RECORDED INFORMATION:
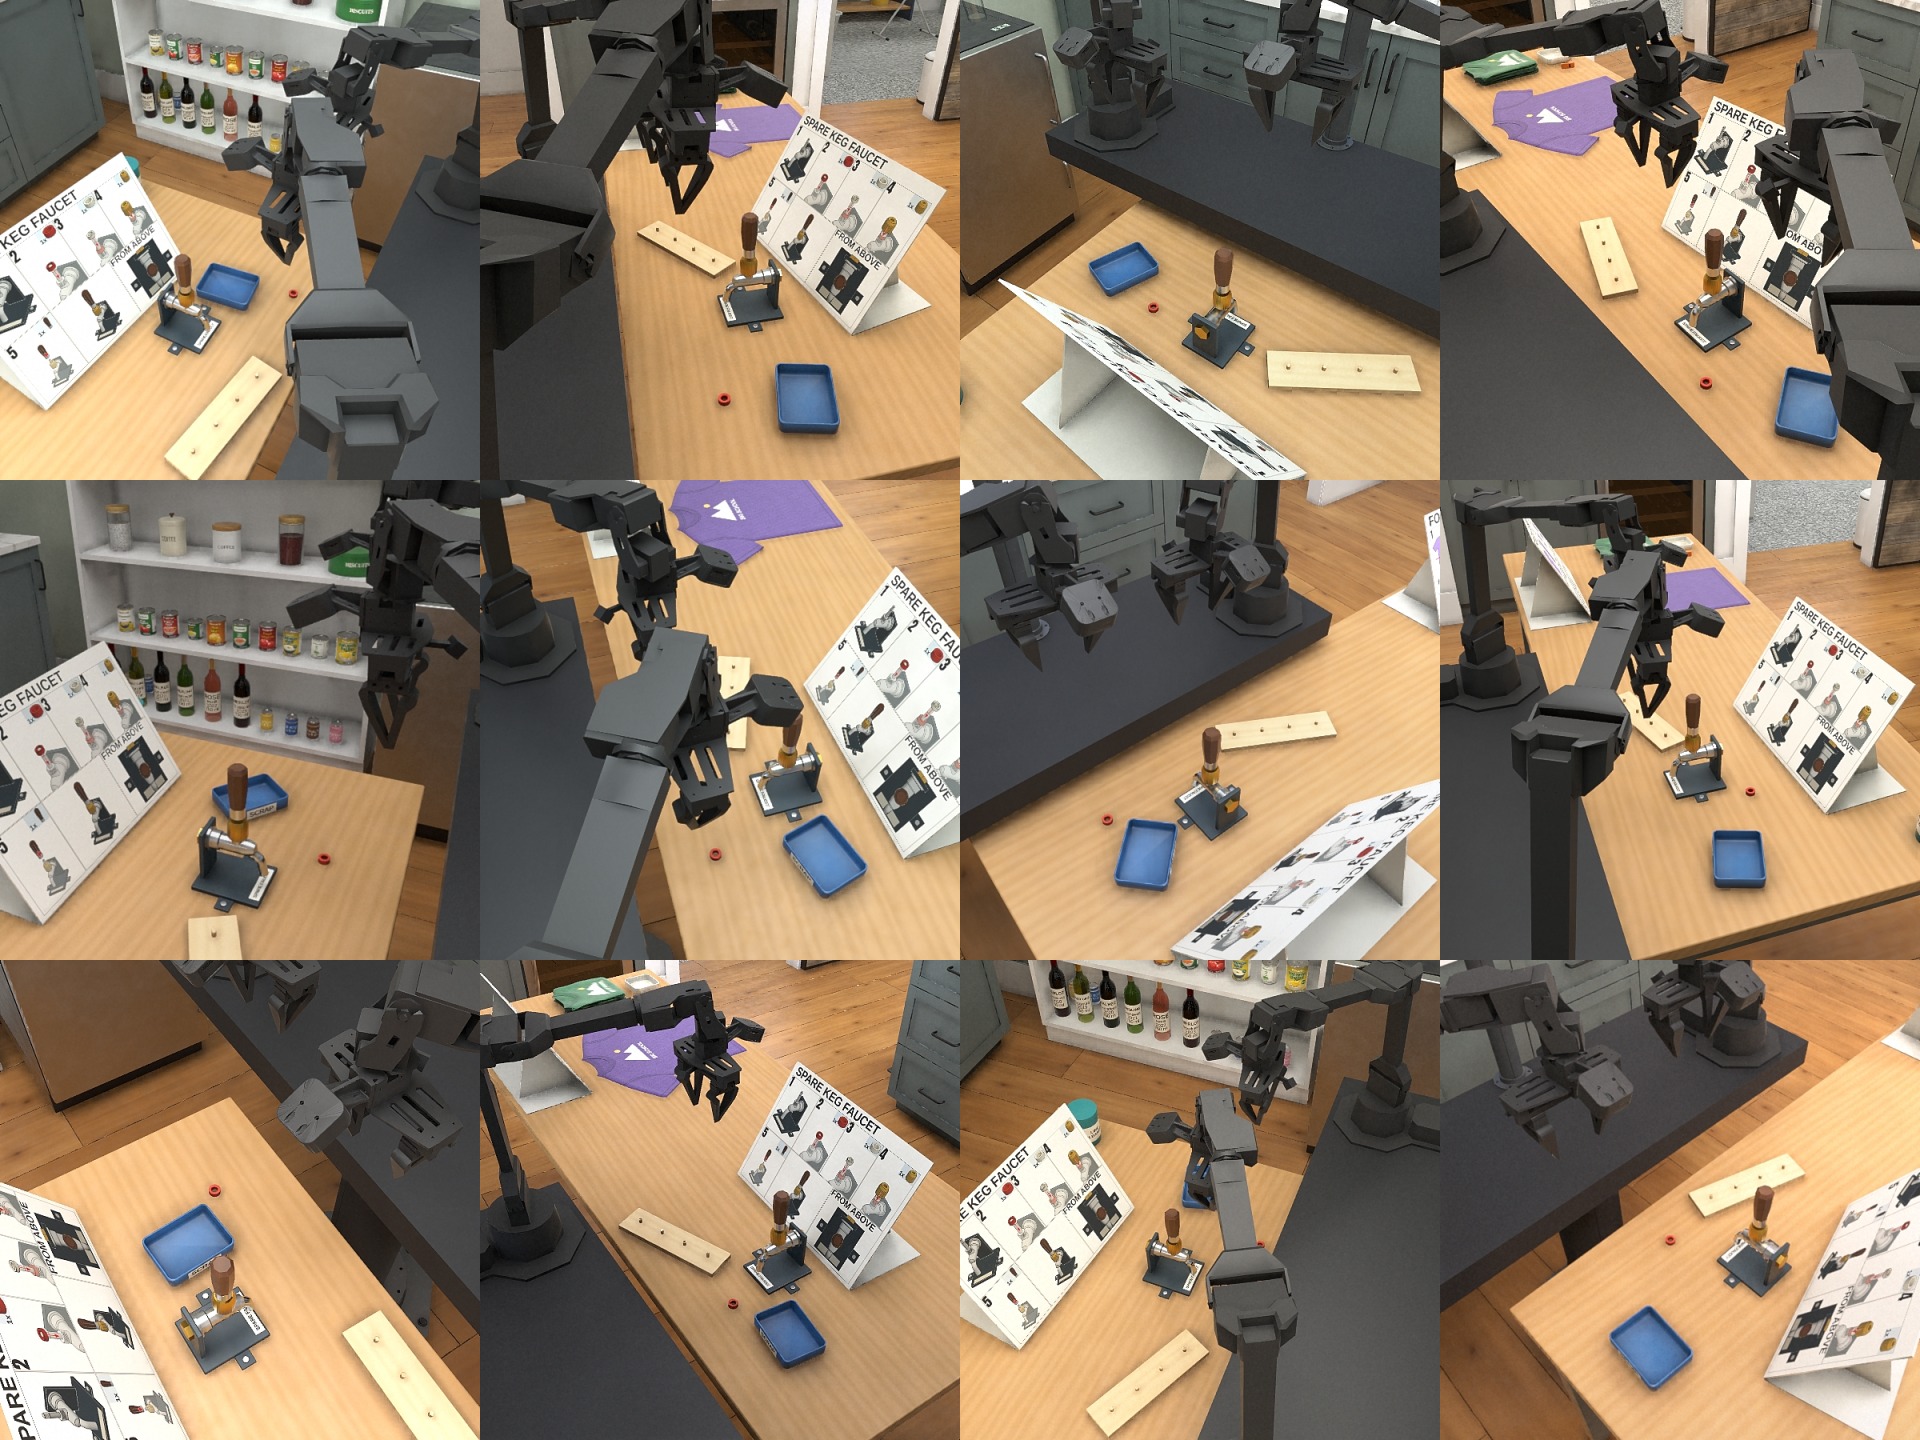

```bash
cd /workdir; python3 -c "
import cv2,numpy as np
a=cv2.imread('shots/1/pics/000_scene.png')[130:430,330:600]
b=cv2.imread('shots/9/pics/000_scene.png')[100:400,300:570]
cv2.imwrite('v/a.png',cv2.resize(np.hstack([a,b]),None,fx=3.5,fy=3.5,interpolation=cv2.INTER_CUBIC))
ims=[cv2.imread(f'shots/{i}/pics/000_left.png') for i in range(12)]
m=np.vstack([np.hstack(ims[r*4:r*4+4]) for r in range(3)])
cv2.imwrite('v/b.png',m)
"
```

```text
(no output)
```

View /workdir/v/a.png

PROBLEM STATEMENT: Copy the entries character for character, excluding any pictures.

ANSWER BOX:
```bash
cd /workdir; python3 -c "
import cv2,numpy as np
a=cv2.imread('shots/1/pics/000_scene.png')[130:430,330:600]
b=cv2.imread('shots/9/pics/000_scene.png')[100:400,300:570]
cv2.imwrite('v/a.png',cv2.resize(np.hstack([a,b]),None,fx=3.5,fy=3.5,interpolation=cv2.INTER_CUBIC))
ims=[cv2.imread(f'shots/{i}/pics/000_left.png') for i in range(12)]
m=np.vstack([np.hstack(ims[r*4:r*4+4]) for r in range(3)])
cv2.imwrite('v/b.png',m)
"
```

```text
(no output)
```

View /workdir/v/a.png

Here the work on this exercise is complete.